Отец и сын переглянулись.
— А харчи-то есть? — спросил Юлай.
— Харчей, мил человек, не то чтобы вдоволь, но покудова, слава Богу, хватат, — окончательно расслабившись, перекрестился крестьянин.
— Значит, не бедствуете… — задумчиво произнес Салават. — Ну а порох? Порох-то, поди, весь вышел? — продолжал допытываться он.
— Порох тоже есть. Да и пушек немало будет.
— Сколько пушек, знаем. Видали, — пробурчал Юлай.
Мужик вытаращил на него глаза и, не зная, что на это сказать, только беспомощно развел руками.
Салават с Юлаем снова переглянулись и заговорили между собой по-башкирски.

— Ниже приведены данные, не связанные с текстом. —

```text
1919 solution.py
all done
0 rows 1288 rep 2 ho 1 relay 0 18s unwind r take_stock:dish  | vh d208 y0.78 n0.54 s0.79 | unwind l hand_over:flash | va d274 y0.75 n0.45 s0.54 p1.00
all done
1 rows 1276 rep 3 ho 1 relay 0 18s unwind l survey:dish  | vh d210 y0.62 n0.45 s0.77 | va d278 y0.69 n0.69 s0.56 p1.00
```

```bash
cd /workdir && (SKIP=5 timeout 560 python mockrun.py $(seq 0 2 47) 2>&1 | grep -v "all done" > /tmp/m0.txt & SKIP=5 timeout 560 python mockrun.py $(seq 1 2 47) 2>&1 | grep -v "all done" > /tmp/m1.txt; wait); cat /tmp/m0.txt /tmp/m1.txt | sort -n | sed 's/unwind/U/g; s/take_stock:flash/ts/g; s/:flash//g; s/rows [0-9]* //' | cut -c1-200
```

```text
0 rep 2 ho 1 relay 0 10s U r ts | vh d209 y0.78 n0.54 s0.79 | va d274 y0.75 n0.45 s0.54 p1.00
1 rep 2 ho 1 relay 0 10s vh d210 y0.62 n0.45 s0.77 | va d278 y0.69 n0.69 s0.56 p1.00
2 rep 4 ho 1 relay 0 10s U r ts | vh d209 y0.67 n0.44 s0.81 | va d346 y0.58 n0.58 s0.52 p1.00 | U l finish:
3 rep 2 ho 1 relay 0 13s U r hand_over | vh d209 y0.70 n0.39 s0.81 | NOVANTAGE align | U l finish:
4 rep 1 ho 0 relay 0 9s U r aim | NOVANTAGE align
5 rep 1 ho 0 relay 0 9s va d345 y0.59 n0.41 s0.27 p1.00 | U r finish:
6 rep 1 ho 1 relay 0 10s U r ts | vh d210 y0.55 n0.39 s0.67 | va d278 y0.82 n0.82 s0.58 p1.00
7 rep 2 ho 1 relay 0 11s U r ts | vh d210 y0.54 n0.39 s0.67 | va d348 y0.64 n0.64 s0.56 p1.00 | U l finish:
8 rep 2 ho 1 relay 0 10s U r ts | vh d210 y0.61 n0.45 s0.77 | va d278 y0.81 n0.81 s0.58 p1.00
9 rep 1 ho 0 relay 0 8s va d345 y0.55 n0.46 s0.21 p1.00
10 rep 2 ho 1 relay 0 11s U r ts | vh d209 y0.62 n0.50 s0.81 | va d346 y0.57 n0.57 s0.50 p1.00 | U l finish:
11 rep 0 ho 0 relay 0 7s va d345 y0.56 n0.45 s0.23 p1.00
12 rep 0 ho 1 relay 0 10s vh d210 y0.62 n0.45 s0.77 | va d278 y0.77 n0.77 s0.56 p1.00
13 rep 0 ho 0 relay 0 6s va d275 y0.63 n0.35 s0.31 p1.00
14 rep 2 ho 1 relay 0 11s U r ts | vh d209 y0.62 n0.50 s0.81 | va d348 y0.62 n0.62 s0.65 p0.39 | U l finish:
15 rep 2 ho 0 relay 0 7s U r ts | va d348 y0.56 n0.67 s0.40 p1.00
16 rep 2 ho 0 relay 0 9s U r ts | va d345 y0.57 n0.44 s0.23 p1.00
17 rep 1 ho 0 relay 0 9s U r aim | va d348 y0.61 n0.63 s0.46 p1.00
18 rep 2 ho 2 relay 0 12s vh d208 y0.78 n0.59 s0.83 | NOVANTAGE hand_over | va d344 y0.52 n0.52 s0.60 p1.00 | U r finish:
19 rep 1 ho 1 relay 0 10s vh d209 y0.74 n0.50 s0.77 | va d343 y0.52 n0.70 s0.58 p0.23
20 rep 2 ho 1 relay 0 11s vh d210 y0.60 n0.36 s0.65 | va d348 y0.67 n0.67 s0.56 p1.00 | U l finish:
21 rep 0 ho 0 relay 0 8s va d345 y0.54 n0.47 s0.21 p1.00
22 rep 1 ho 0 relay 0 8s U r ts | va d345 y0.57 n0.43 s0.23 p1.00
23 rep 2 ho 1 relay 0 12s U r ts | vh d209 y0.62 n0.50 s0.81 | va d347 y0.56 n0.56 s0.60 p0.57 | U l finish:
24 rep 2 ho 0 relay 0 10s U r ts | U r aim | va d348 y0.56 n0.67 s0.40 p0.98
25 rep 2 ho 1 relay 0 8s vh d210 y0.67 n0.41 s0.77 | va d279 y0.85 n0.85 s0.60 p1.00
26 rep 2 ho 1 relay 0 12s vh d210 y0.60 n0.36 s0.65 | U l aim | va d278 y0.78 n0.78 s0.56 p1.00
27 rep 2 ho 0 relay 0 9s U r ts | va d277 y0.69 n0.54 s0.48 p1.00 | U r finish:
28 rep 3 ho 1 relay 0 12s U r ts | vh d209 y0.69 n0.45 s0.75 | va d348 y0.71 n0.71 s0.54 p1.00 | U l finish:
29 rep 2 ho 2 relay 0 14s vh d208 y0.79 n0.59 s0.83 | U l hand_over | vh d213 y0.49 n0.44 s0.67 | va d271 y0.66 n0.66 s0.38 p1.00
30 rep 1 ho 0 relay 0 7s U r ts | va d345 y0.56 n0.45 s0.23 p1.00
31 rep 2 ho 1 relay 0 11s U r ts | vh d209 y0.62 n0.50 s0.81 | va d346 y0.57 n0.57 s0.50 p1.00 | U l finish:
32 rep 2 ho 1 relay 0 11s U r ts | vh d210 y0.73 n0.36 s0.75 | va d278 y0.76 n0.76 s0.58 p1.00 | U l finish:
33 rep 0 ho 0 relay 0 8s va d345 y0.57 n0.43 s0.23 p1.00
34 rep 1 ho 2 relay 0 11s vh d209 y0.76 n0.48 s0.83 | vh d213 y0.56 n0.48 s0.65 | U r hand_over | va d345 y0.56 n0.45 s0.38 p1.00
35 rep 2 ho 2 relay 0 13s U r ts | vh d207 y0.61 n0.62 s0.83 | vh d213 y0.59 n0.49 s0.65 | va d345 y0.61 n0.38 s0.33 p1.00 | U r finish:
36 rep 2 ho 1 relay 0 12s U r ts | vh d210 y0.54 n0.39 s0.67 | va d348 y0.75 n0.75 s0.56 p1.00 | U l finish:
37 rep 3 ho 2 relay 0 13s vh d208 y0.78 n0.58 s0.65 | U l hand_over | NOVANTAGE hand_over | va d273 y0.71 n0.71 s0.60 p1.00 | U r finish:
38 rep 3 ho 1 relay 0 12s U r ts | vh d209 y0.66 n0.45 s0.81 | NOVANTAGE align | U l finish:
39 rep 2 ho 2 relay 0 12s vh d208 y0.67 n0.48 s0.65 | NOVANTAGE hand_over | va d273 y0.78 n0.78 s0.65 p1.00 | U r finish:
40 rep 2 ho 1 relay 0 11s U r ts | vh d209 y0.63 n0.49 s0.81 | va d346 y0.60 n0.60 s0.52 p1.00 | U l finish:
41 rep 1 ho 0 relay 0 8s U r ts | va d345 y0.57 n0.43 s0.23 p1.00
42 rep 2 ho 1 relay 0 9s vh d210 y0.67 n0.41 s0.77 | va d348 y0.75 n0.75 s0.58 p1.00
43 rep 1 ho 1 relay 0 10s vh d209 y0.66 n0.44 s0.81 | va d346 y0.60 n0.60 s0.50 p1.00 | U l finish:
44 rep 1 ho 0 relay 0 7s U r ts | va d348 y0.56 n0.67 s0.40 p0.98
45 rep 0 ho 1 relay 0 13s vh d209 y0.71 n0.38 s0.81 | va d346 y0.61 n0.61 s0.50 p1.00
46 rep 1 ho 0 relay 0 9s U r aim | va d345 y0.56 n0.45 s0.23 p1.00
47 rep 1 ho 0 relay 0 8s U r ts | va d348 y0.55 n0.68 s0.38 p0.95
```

«Ну все, концы…» — обмер ни слова не разобравший из их разговора крестьянин, позабыв с перепугу положить на себя крест. Съежившись, он стал ждать их приговора.
Однако опасения его не оправдались и на этот раз. Переговорив с отцом, Салават вытащил из стоявшего поблизости берестяного туеска свернутый трубочкой лист бумаги и с озабоченным видом повернулся к пленнику.